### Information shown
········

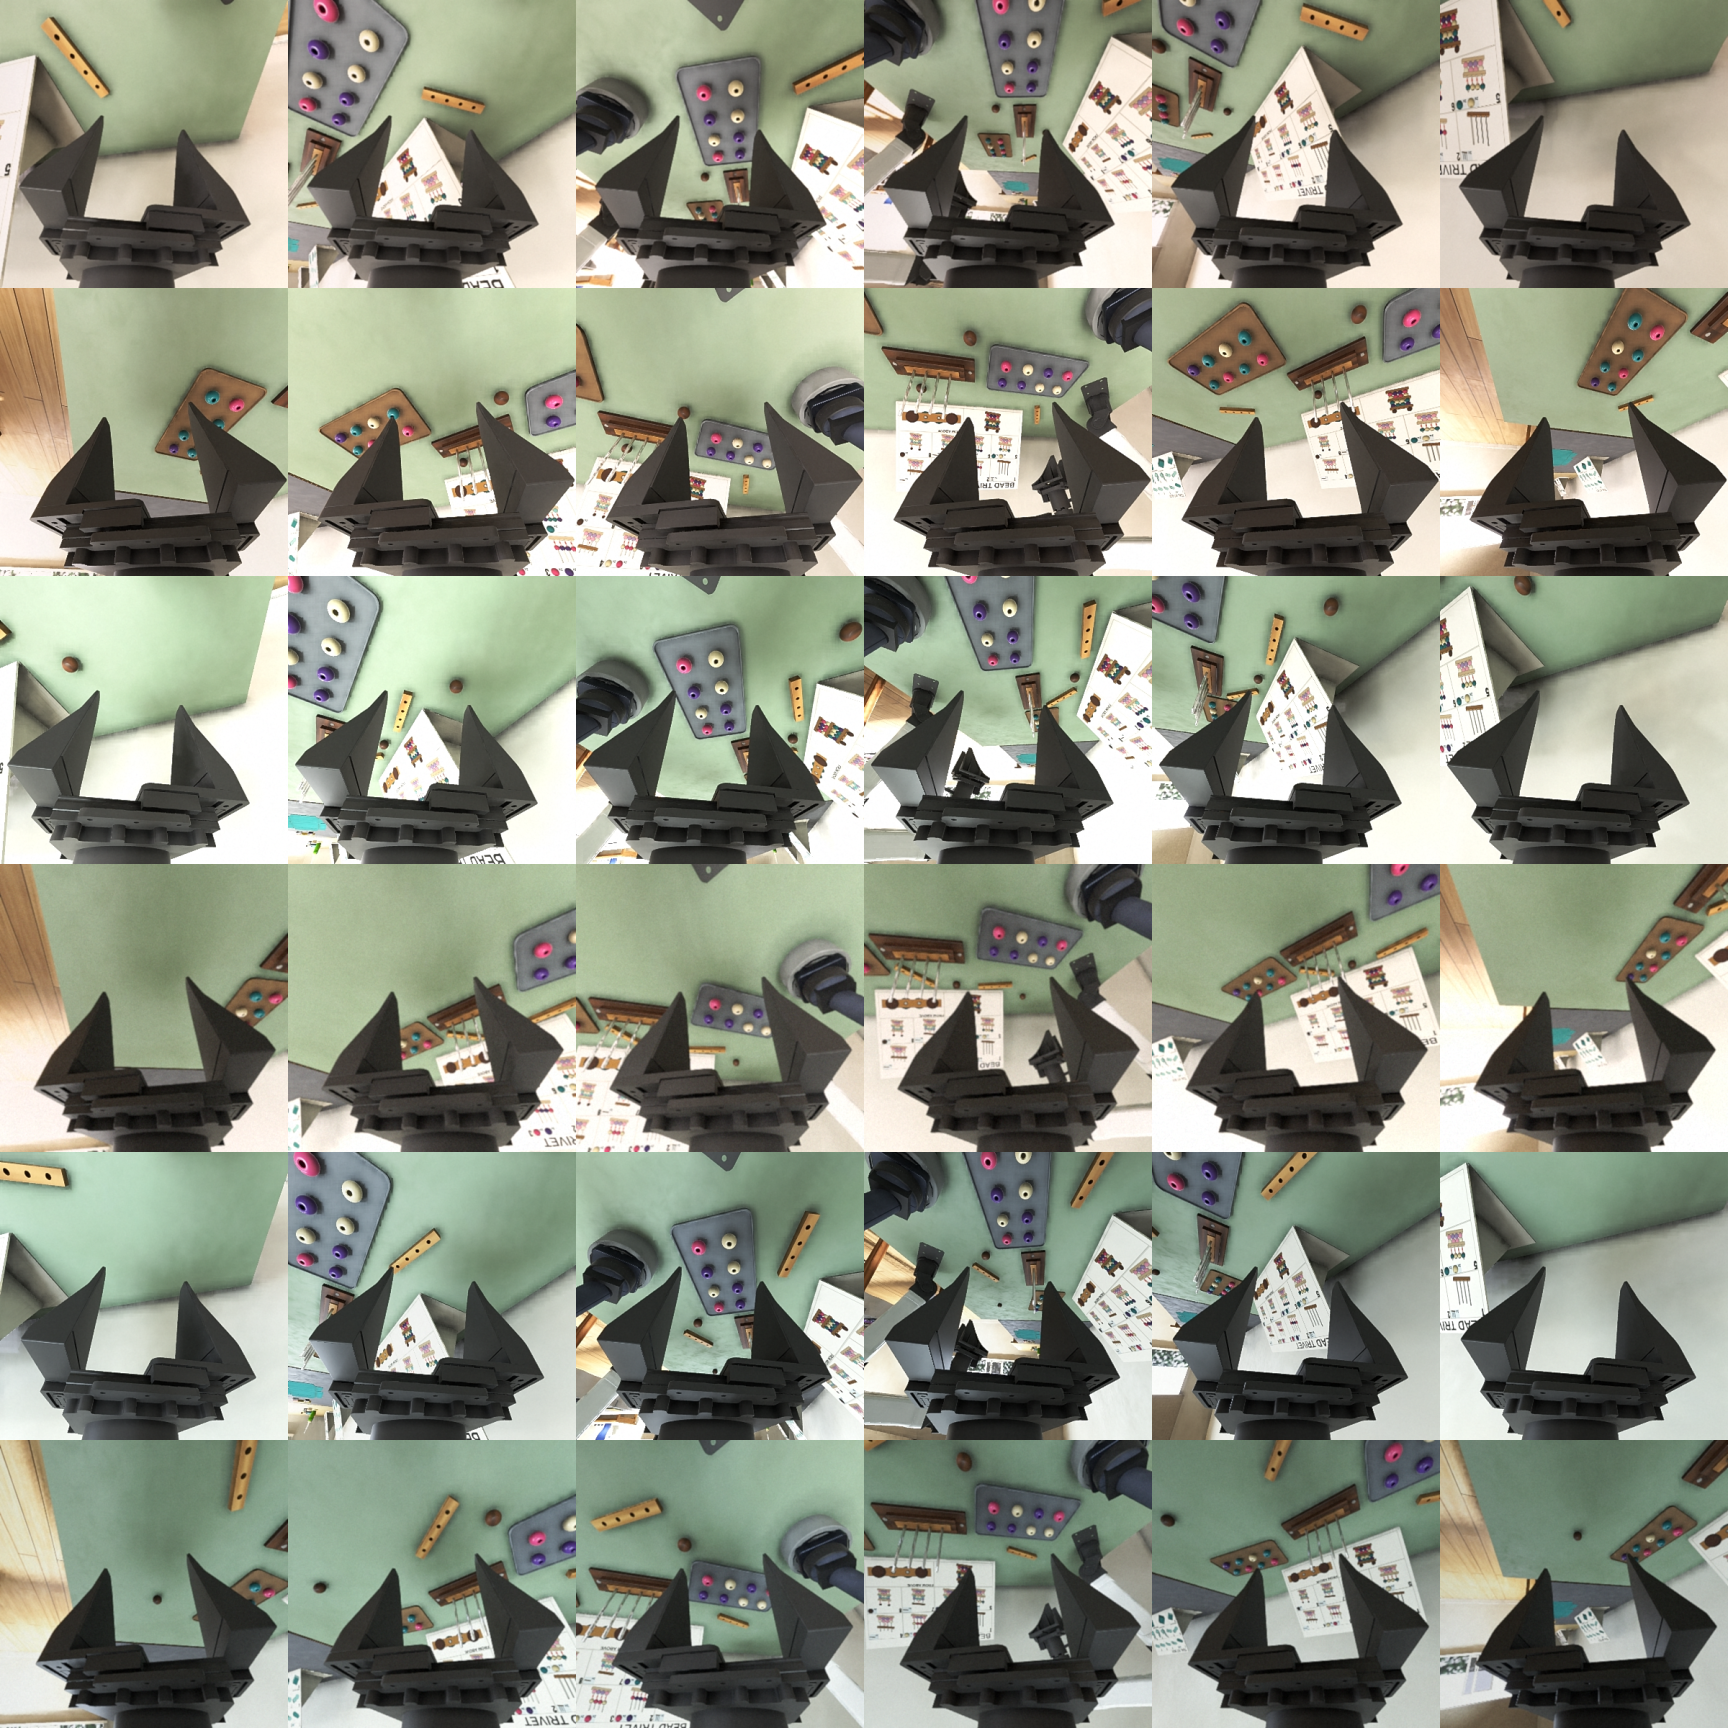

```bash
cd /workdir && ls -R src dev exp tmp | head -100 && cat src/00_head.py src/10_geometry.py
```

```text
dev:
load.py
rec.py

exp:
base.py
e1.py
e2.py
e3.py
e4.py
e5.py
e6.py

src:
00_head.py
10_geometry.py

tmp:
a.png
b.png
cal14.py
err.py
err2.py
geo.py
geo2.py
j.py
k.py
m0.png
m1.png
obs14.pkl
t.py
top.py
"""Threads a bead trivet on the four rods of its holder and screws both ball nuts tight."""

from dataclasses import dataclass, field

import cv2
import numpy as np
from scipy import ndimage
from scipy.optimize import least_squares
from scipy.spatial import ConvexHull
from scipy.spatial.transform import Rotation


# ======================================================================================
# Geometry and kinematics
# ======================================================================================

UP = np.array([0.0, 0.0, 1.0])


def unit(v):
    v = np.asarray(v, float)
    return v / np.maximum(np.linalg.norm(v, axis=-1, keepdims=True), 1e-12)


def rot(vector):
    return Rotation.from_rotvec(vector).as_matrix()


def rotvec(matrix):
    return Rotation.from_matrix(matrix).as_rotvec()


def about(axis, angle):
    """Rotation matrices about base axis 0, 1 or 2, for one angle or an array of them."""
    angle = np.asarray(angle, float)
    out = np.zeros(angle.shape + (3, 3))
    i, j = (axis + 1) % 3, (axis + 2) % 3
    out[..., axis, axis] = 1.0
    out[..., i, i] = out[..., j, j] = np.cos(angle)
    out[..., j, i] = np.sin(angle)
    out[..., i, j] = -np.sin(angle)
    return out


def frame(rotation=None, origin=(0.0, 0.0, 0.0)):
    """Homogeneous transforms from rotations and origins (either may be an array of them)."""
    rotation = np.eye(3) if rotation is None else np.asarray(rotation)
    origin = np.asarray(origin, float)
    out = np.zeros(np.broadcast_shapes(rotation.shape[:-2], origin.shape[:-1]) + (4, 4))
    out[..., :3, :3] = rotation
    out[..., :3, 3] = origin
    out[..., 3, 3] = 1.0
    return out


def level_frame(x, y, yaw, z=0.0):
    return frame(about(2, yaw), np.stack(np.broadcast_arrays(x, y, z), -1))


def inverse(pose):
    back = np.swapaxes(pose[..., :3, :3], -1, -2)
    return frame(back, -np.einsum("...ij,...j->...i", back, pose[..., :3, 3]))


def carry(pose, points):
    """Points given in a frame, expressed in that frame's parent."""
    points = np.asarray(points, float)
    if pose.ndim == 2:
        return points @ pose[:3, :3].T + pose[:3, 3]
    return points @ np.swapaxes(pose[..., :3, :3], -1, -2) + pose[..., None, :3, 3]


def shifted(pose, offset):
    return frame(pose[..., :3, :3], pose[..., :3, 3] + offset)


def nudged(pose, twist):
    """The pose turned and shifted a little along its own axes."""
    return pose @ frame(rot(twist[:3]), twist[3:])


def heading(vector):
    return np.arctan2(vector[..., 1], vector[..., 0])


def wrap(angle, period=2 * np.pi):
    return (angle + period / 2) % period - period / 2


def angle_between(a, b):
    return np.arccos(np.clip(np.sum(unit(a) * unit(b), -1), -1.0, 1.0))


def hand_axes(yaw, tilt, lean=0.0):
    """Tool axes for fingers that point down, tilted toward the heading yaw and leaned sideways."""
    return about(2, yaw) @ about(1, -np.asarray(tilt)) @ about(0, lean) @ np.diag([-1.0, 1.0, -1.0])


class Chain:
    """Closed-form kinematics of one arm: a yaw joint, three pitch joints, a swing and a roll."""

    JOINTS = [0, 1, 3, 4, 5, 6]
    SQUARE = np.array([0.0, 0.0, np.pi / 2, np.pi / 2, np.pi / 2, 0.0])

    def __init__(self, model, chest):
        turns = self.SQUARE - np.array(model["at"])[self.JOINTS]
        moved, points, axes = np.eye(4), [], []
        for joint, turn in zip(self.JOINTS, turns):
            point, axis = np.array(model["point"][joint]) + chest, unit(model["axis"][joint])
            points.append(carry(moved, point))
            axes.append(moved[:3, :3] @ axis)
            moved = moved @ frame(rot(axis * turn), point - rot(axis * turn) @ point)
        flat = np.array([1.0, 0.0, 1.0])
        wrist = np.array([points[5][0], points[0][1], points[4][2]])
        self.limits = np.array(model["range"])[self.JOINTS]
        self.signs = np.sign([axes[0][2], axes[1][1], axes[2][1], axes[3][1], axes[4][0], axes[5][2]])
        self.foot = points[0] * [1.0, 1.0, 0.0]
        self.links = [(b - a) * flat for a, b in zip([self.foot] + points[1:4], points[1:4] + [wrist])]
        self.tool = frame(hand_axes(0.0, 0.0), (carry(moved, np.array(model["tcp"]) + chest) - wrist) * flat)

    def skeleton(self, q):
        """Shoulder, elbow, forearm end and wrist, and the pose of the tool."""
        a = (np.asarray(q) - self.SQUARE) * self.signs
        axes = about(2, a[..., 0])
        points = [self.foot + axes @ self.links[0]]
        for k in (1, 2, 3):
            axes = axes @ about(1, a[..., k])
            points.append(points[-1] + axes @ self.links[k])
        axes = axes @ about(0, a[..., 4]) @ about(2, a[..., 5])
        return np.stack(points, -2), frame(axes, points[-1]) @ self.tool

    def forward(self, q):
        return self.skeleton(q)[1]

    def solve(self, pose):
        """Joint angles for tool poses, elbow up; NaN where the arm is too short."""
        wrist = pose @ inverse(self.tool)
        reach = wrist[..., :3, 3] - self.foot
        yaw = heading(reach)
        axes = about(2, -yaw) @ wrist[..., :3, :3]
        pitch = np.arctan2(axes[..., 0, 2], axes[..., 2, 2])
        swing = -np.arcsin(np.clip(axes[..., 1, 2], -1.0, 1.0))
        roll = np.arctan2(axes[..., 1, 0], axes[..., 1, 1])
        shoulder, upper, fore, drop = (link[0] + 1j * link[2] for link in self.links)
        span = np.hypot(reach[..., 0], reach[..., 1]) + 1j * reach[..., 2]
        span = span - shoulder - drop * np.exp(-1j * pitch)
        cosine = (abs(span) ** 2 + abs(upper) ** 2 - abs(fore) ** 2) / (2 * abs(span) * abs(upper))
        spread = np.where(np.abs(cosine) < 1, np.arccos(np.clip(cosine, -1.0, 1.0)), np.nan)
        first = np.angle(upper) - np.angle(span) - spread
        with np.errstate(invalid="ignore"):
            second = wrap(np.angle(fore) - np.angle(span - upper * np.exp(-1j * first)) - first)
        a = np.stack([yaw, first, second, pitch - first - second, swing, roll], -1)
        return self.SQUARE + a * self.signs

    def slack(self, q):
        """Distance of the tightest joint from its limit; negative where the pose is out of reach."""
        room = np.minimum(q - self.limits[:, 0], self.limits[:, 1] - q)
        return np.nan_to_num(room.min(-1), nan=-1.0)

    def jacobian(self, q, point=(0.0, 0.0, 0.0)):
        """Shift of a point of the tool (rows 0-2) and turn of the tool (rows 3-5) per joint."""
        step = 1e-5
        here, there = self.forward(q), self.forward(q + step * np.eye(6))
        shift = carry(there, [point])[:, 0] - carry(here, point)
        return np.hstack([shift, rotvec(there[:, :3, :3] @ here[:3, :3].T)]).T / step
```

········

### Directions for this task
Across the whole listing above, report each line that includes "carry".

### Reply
def carry(pose, points):
            points.append(carry(moved, point))
        self.tool = frame(hand_axes(0.0, 0.0), (carry(moved, np.array(model["tcp"]) + chest) - wrist) * flat)
        shift = carry(there, [point])[:, 0] - carry(here, point)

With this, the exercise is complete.